Par Ahemd Ancer, journaliste à El Watan

Signe révélateur de la mémoire à l’évidence quelque peu défaillante d’un homme de 90 ans, la dernière sortie de Ali Yahia Abdennour trahit une perspicacité tâtonnante et plutôt oublieuse d’attitudes passées souvent contradictoires, et parfois peu honorables.

En effet, lors de sa dernière sortie avant-hier, notre homme politique a appelé clairement et sans détour l’armée à fomenter un nouveau putsch. Aussi curieux que cela puisse paraître, dans la même déclaration Ali Yahia Abdennour dénonçait, encore une fois : « la révision de la constitution en 2008 est un coup d’Etat constitutionnel commis par un président illégitime désigné par l’armée et non élu par le peuple.» (In le Soir d’Algérie du lundi 25 avril 2011).

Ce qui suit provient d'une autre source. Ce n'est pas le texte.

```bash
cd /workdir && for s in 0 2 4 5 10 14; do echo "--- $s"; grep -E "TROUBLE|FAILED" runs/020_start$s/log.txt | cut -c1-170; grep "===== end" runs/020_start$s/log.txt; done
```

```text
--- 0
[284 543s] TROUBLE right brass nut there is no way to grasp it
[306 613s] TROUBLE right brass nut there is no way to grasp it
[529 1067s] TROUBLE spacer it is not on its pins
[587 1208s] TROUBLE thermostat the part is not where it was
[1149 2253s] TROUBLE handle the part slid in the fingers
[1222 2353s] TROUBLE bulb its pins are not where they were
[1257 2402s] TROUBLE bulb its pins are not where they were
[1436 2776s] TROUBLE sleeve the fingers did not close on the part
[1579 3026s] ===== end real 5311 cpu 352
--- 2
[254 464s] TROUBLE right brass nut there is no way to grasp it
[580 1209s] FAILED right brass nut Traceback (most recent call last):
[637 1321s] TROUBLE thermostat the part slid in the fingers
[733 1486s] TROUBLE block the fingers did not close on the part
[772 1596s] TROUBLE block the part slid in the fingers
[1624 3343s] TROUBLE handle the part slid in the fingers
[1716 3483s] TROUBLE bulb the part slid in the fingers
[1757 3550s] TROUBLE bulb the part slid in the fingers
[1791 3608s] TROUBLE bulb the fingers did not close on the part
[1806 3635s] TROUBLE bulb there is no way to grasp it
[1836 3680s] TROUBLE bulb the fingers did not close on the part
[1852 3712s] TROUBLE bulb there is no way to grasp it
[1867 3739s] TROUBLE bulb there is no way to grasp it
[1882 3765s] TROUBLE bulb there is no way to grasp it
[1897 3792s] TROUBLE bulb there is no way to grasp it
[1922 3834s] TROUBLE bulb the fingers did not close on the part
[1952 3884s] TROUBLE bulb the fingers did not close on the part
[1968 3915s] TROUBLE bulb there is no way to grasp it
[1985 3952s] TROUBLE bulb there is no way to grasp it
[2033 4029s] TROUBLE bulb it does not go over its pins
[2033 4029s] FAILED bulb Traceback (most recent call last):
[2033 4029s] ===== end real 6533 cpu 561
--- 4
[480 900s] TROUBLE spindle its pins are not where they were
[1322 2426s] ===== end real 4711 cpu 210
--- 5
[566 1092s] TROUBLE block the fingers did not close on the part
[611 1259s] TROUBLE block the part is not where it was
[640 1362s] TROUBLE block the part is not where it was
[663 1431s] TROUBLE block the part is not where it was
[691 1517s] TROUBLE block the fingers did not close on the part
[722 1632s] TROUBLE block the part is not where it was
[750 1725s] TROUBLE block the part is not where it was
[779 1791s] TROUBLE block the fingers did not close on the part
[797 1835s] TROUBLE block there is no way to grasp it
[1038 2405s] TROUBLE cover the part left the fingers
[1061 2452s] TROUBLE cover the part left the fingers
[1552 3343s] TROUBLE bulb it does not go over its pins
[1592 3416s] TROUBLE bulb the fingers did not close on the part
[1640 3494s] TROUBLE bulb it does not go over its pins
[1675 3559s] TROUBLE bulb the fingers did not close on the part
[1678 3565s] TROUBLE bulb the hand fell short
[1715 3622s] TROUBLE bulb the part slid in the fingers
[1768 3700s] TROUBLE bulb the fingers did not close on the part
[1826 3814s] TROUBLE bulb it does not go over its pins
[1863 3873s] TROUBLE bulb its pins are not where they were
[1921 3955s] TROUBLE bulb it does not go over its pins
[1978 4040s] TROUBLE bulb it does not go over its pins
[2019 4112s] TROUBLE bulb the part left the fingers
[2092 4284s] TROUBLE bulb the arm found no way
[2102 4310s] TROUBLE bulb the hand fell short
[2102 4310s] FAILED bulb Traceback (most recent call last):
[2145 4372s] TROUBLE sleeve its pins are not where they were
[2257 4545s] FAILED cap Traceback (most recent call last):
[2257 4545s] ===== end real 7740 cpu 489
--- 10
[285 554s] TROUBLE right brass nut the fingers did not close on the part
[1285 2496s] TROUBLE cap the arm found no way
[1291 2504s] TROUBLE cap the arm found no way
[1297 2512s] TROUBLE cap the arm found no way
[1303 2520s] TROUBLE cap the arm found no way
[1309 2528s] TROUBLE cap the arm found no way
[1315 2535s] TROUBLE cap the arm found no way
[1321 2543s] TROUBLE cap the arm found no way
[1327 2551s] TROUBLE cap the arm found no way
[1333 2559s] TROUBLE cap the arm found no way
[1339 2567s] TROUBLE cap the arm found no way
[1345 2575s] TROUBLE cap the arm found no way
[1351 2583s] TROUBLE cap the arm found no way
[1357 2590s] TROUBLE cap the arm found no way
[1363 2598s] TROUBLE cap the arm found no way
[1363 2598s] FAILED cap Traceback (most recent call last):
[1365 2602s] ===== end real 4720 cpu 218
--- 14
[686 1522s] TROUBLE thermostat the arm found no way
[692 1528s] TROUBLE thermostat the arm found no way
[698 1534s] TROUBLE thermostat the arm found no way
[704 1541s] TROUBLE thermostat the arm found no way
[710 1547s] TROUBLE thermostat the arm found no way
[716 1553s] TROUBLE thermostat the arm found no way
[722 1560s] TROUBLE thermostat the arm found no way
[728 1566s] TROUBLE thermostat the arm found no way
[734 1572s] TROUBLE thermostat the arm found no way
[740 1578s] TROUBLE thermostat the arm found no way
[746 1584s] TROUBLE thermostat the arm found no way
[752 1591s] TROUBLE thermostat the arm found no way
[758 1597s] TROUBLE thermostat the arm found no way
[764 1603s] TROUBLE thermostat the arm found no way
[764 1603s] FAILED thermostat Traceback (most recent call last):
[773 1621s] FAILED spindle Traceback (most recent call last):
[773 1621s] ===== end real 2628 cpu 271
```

La logique de maître Ali Yahia Abdennour n’est-elle pas troublante du fait qu’elle dénonce le coup d’Etat et appelle ensuite au putsch militaire ?

En somme, il existe des hommes politiques qui peuvent dénoncer une forfaiture et appeler le lendemain à son accomplissement. Mais ce qui est encore plus troublant c’est que notre « champion des droits de l’homme » est lui-même un ancien partisan des coups de force militaire ! C’est bouleversant mais néanmoins incontestable. Oui et c’est le journal officiel algérien qui témoigne : Maître Ali Yahia Abdennour a applaudi le coup d’Etat de 1965.

En effet, député de Tizi Ouzou, il est dans la liste des signataires (sous le n°13) des « parlementaires » qui ont paraphé la motion dite « des députés présents à Alger » qui saluait le putsch (voir le journal officiel n° 56 du 06 juillet 1965). Voyons ce que disait, entre autres, le texte de la motion de soutien au redressement révolutionnaire du 19 juin 1965 : « Font confiance au Conseil de la révolution pour exercer les pouvoirs et attributions qui étaient confiés à l’ex-chef de l’Etat et pour prendre toute mesure que requiert, dans les circonstances présentes, le bon fonctionnement des rouages de l’Etat. » Et, ironie de l’histoire, le même Bouteflika d’aujourd’hui, était aussi membre de ce Conseil de la révolution, auteur du coup d’Etat et par conséquent, bénéficiaire du soutien en question.

S’était alors ouverte au milieu des années soixante, une période sombre et douloureuse : les militants communistes comme feu Bachir Hadj Ali et des membres l’Organisation de la résistance populaire (ORP) dont maître Hocine Zahouane ou encore celui qui deviendra un historien connu (Mohamed Harbi) sombrent dans la clandestinité parce que pourchassés de façon impitoyable. Nombreux sont ceux qui comme Bachir Hadj Ali et autre Hocine Zahouane ont été torturés de façon sauvage par la sécurité militaire de Kasdi Merbah. Quant à Ali Yahia Abdennour, il a, suite à ce précieux soutien venant d’un député de Tizi Ouzou au moment où le maquis FFS n’était qu’en voie de résorption, bénéficié d’un bien juteux poste de ministre qu’il a assumé avec abnégation pendant plusieurs années. Une fois son pouvoir consolidé, le nouveau maître du pays se débarrasse de Ali Yahia Abdennour et ce dernier sachant quelles casseroles lui colle au train, ne se remettra à faire de la politique qu’une fois Boumédienne six pieds sous terre.

En 1992, il se découvre une vocation d’anti-putschiste et s’investit en tant qu’avocat mais aussi en tant que politique dans la défense des islamistes y compris les plus violents. Qu’un avocat défende un accusé, Abdennour n’est pas le seul à l’avoir fait mais ce qui sera retenu c’est surtout son investissement politique dans la tentative de remettre en selle les islamistes grâce à l’opération Sant’Egidio en 1995 à un moment où le FIS déployait des efforts pour rationaliser les sanglantes actions des groupes armés.

Ce sont tous ces éléments qui expliquent aussi pourquoi les Algériens rechignent à rejoindre une CNCD (partis) dans les fameuses marches du samedi. C’est que la réputation de certain de ses symboles est loin d’être reluisante. Pourtant le pays a besoin de changements mais cela est prouvé par 50 ans de pratique, ce ne sera pas une armée qui est le socle du système qui va les mener. Il appartient au peuple comme en Tunisie, en Égypte et maintenant en Syrie de mener sa révolution pour se défaire des rentiers.

Ahme Ancer
Mardi 26 avril 2011.

N.B : Cet article était destiné à la publication dans les colonnes d’El Watan où je suis journaliste.